4 Summary and Conclusions

This paper presents a new methodology for grouping stations into regions when performing a RFA of extreme daily annual rainfall data. According to the results, grouping daily rainfall data series into homogeneous regions using the generalized fractal dimensions (also known as Rénji spectrum) of daily rainfall data is a useful method. The novelty of this work is that only with two fractal dimensions, D 1 and D 2 , from the Rénji spectrum, homogeneous regions in RFA are easily obtained.

The Regional Frequency Analysis methodology used in this work was the one proposed by Hosking and Wallis (1997). This method is widely used in hydrology and is based on the L-moments of the data series analysed. Thus, the main L-moments and L-moments ratios of extreme annual daily rainfall data series from 53 sites in the Maule region (Chile) were obtained. Considering each station characterized by it L-moments, a first RFA was made considering a region composed by the whole sites. This region showed heterogeneous and had to be divided into new sub-regions potentially homogeneous.

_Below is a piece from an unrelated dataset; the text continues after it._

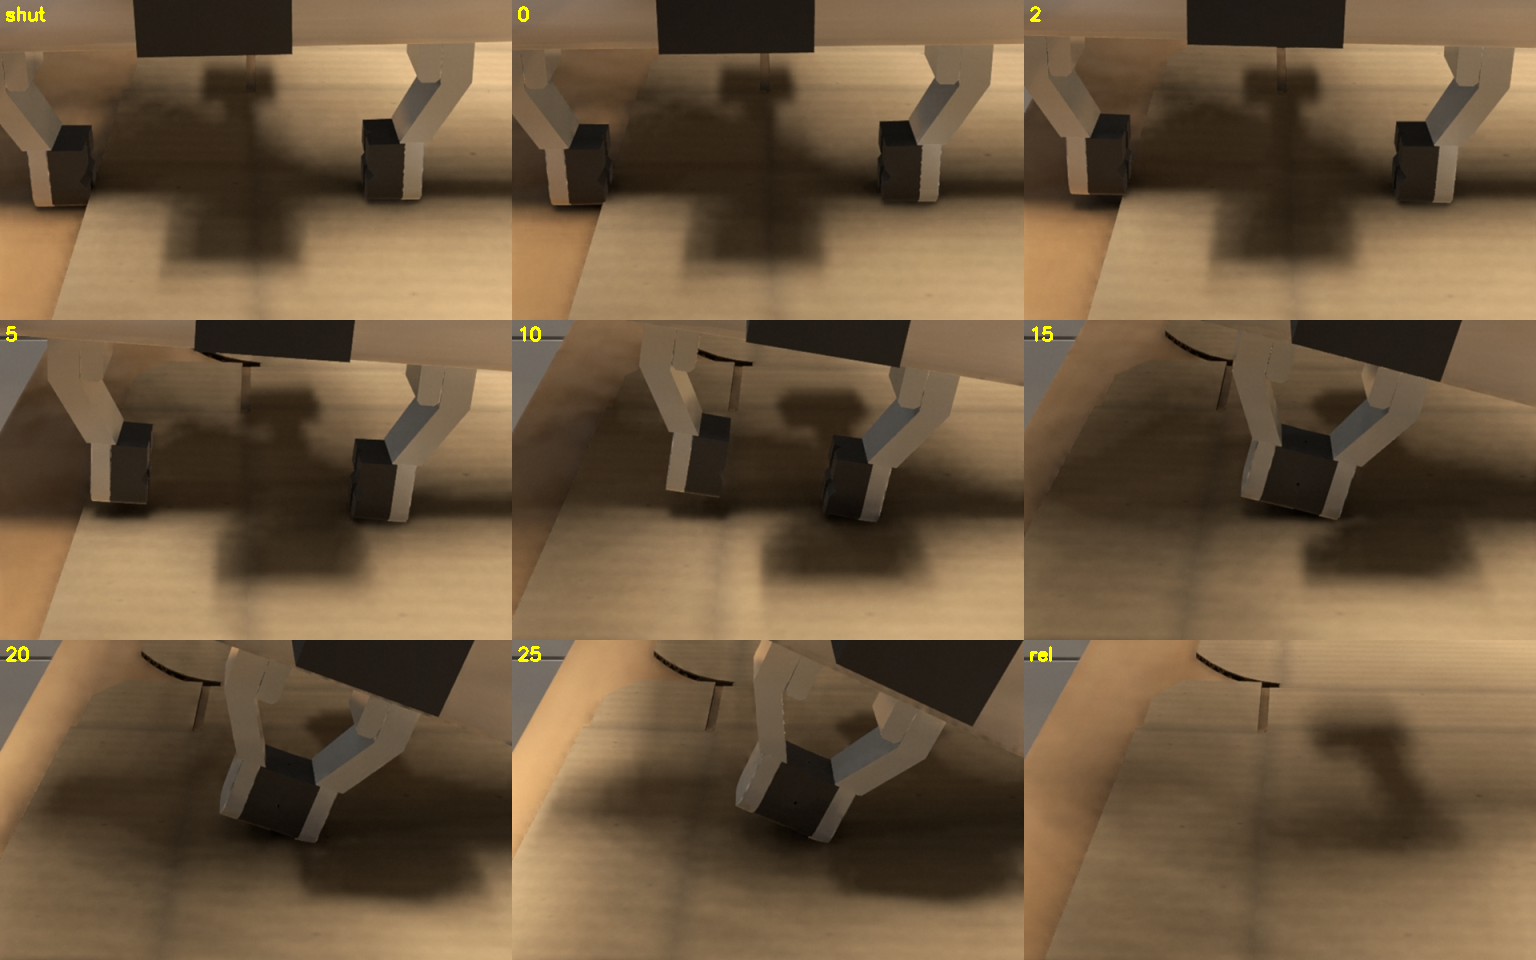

Cluster analysis was performed in order to divide the whole region into new sub-regions. For this purpose, each station was characterized by two fractal dimensions from the Rénji Spectrum. The spectrum was obtained by applying the box counting method to each daily rainfall data (previously validated). The differences between the Rénji spectrums indicated that some of their fractal dimensions could be used as site characteristics in the cluster analysis. Two representative dimensions in fractal analysis, D 1 and D 2 , were then used. D 1 characterizes the distribution of the rainfall data series and D 2 is related to the correlation function.

The fractal dimension-based cluster analysis led to form three fully homogeneous regions of 17, 18 and 17 stations respectively. Only one site stayed out of these homogeneous regions being the local frequency analysis the only option when dealing with its extreme annual daily rainfall data.